Algunos miembros de la tripulación del Sirius que se encontraban de permiso en la playa, se pasaron un buen rato nadando arriba y abajo entre el barco y la orilla, y lo mismo hizo Stephen Donovan, muy molesto por el hecho de que nadie del Sirius le hubiera pedido información acerca de los vientos y las corrientes de la zona. ¡Santo cielo, con un barco tan grande, alguien habría tenido que comprender que la isla Nepean hacía cosas raras con el viento! ¿Por qué razón Hunter no había echado mano de los servicios de David Blackburn o Harry Ball si su arrogancia le impedía recurrir a un simple marino de la marina mercante?

La noticia llegó a los aserraderos con la misma rapidez con que siempre se transmiten las malas noticias; Richard los visitó todos y prohibió a sus equipos interrumpir el trabajo a no ser que se recibieran órdenes de que se les necesitaba.
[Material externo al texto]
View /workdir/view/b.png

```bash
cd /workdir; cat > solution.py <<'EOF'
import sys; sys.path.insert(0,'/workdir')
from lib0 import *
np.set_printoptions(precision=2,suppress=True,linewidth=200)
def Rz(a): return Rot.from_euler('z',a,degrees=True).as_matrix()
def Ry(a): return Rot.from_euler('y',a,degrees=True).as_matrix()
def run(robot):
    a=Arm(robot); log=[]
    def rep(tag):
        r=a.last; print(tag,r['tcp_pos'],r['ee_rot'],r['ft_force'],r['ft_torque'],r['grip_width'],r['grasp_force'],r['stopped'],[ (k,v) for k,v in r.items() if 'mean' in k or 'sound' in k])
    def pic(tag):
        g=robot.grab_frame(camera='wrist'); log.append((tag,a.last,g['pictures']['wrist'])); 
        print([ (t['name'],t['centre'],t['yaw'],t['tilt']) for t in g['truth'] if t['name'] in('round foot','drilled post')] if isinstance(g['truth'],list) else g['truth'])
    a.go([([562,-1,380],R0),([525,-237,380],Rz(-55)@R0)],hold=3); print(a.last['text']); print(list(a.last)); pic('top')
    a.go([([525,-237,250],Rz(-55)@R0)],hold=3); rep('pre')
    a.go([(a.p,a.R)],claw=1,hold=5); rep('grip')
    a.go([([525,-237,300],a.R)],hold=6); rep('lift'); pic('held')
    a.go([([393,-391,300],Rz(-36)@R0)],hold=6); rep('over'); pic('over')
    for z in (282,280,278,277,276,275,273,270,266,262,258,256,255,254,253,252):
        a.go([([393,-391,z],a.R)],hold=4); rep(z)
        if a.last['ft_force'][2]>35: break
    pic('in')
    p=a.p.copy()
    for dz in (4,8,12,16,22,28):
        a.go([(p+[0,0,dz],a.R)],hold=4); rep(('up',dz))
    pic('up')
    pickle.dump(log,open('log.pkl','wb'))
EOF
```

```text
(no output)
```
Había que proporcionar cobijo a varios centenares de personas, habida cuenta sobre todo de que la tripulación del Sirius había quedado ahora abandonada en la isla de Norfolk y estaba integrada por unos cien hombres más… Si el Sirius no pudiera zarpar rumbo a Catay, lo tendría que hacer el Supply, lo cual significaba que transcurrirían meses y meses sin que recibieran ayuda. O eso pensaba Richard, tal como efectivamente ocurrió. El amanecer del sábado permitió comprobar que el Sirius se encontraba todavía intacto; tenía el espinazo roto, pero la popa había quedado suspendida del arrecife, inclinada en ángulo. Las condiciones del desembarco fueron terribles. El viento se había convertido en un pequeño vendaval y las nubes amenazaban tormenta, pero los trabajos de descarga de las provisiones se prolongaron a lo largo de todo el día; a las cuatro de la tarde, los últimos hombres ya estaban en la orilla, tras haber vaciado las bodegas del Sirius y depositado la carga en la despejada cubierta para poder sacarla más fácilmente.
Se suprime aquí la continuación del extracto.